On the other hand, the marketing department “knows” (has acquired data) that the number of clients the company has in country A and country B are very high. Now, let’s say the company management want to explore where to open a new office. For sure, having the integrated information from all the different departments at their fingertips will save them time and resources when it’s time to choose.
What’s more, their decision making can be enhanced even further if the data available is enriched with external data. In our imaginary situation, this is linking the internal data for countries A and B to a public dataset mapping, for example, the road infrastructure or to a proprietary dataset containing key information about office rentals.
By and large, with Linked Data technologies data enrichment opportunities are limitless. Having all that unified, standardized and interlinked data augments your business records, letting you access them through various perspectives and turn the interconnected information into actionable insights to serve your organization’s objectives.
The flexibility of representing enterprise data with a standard format makes a semantic layer on top of existing systems well worth considering.
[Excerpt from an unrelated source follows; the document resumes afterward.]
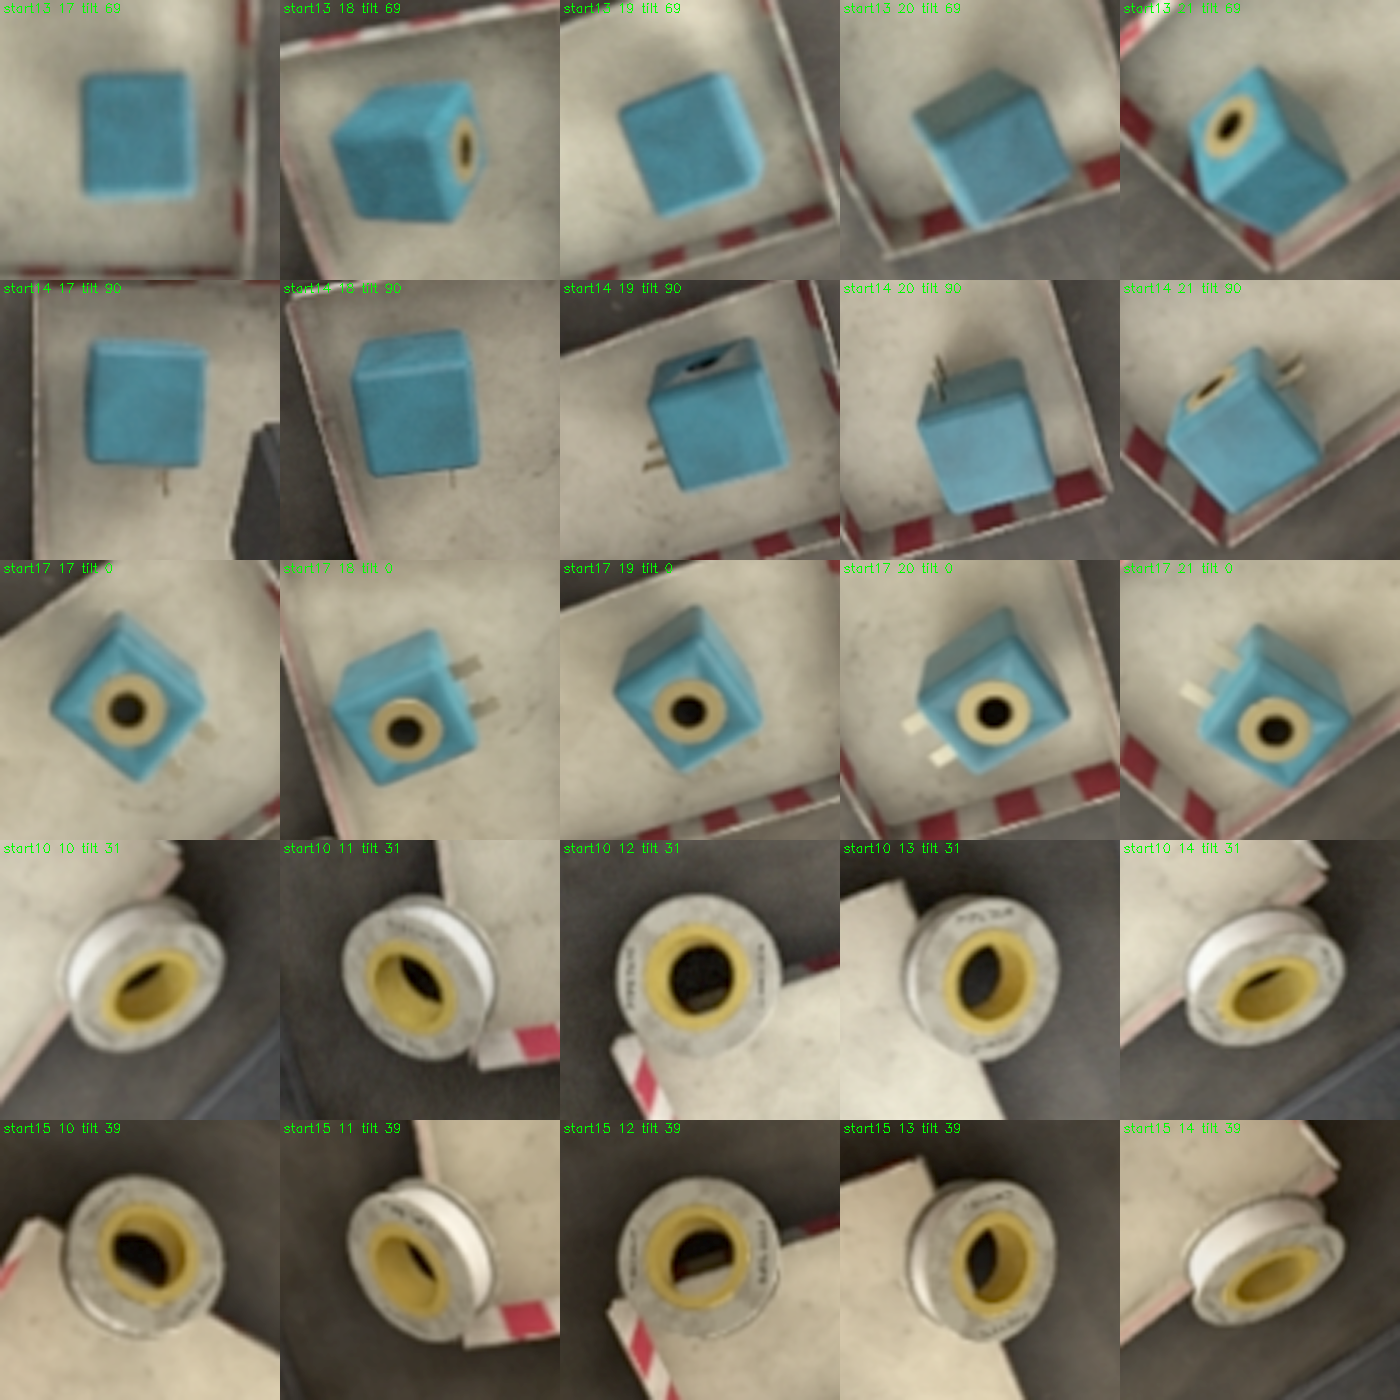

Allowing you to look at your data from many possible perspectives, Linked Data technologies set the stage for smarter and faster decision making, coherent understanding of business processes and needs, together with a holistic approach to recognizing opportunities or spotting bottlenecks.
Being able to access all your systems via a single entry point helps you get a comprehensive understanding of the context in and outside the enterprise, without the need for yet another costly, complex ad hoc solution. For in an environment, inundated by data, building an agile business is about recognizing the power of information interconnectedness and further using that understanding to integrate, interpret and ultimately make sense of data.